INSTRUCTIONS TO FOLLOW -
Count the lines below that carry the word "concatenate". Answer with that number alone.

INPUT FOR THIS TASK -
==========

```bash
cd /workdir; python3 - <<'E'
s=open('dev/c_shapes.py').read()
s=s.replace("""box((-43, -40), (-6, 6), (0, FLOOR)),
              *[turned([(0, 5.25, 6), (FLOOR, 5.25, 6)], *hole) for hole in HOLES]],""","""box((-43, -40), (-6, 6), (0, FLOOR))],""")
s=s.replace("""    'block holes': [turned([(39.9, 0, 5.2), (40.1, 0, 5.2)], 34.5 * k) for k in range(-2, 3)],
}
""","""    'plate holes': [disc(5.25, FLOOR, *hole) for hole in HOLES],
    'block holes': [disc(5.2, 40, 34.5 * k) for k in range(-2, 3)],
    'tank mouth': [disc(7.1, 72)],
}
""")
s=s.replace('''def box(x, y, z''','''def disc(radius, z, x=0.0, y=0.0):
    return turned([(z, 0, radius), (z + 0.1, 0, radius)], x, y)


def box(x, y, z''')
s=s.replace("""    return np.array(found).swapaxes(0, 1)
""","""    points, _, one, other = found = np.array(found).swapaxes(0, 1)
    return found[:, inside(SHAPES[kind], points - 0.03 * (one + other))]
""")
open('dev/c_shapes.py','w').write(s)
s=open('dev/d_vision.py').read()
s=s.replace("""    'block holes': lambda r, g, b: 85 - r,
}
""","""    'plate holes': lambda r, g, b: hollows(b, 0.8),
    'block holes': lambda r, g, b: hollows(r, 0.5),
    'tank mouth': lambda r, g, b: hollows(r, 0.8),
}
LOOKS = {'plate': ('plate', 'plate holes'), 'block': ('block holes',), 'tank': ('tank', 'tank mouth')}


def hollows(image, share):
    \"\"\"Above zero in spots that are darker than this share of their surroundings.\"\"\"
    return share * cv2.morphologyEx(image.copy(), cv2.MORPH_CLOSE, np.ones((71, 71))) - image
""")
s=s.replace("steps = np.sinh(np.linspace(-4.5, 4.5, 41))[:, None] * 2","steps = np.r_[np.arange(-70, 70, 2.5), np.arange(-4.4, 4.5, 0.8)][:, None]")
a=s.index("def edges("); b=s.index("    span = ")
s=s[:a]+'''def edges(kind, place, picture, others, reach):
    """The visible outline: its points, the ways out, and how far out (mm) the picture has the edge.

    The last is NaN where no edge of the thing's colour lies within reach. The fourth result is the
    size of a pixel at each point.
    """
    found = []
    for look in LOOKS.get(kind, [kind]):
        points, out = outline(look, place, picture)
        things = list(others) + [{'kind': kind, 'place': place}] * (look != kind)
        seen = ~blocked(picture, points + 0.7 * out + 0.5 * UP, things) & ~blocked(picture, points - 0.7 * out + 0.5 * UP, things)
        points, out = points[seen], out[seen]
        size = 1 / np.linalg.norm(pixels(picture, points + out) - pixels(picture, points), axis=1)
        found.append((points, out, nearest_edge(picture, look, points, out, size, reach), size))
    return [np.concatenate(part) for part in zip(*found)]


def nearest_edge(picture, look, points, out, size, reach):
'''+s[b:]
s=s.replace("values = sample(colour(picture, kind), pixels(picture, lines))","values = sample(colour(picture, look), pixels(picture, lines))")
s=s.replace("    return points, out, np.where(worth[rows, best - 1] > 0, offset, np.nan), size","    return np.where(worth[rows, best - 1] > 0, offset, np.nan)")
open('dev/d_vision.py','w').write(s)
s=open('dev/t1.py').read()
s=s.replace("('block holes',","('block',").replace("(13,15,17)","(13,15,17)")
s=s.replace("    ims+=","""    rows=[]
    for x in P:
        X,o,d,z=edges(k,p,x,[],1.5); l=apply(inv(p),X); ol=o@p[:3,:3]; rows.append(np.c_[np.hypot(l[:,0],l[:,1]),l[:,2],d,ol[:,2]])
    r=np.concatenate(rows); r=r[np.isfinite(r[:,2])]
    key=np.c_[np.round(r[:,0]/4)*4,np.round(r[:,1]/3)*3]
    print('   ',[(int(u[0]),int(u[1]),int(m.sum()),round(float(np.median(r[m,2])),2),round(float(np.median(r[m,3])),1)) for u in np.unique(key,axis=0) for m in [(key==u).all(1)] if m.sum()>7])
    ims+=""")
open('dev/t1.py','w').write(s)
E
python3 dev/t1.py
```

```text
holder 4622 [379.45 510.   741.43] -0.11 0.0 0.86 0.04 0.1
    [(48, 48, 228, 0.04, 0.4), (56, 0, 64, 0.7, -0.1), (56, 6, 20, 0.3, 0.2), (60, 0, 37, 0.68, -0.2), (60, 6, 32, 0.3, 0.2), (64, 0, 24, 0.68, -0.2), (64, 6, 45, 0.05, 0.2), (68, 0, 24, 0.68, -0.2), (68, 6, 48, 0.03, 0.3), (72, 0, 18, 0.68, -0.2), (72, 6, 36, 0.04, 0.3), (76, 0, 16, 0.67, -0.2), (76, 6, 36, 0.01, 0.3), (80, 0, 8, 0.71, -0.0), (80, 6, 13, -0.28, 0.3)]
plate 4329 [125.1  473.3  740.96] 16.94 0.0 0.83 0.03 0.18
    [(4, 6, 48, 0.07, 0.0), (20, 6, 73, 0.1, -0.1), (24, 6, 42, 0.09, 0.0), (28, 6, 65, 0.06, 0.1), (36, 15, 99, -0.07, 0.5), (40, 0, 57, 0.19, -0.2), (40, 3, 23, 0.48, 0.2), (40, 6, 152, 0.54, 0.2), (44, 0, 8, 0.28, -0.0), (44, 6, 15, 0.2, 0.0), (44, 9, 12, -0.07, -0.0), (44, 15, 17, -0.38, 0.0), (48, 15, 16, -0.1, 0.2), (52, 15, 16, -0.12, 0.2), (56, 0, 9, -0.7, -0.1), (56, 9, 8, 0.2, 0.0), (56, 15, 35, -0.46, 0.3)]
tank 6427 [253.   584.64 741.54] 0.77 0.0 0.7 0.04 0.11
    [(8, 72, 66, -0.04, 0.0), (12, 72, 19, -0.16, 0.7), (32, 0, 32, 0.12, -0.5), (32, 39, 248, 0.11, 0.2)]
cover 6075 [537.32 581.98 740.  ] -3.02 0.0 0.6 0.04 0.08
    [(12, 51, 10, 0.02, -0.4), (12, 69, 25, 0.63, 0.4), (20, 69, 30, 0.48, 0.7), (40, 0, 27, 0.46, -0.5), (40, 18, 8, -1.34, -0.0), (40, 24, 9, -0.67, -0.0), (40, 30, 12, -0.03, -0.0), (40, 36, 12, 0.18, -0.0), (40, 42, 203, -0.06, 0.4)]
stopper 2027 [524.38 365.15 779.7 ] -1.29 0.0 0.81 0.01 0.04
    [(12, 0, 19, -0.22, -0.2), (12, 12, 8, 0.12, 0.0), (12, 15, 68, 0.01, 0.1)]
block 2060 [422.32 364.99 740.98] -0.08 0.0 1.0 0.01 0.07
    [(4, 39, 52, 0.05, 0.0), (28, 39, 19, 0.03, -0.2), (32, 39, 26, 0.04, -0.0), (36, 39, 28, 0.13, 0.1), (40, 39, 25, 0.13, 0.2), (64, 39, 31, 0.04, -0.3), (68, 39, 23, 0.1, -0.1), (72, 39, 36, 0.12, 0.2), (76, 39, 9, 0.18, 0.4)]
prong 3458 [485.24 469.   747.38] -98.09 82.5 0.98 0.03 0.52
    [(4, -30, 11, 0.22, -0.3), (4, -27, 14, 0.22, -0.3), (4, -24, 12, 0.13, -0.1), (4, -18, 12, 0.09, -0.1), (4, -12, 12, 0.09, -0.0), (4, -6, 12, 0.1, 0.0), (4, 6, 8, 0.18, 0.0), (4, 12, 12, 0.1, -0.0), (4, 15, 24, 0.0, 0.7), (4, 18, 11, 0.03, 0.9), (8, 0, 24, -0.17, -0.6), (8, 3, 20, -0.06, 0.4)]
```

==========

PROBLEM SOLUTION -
2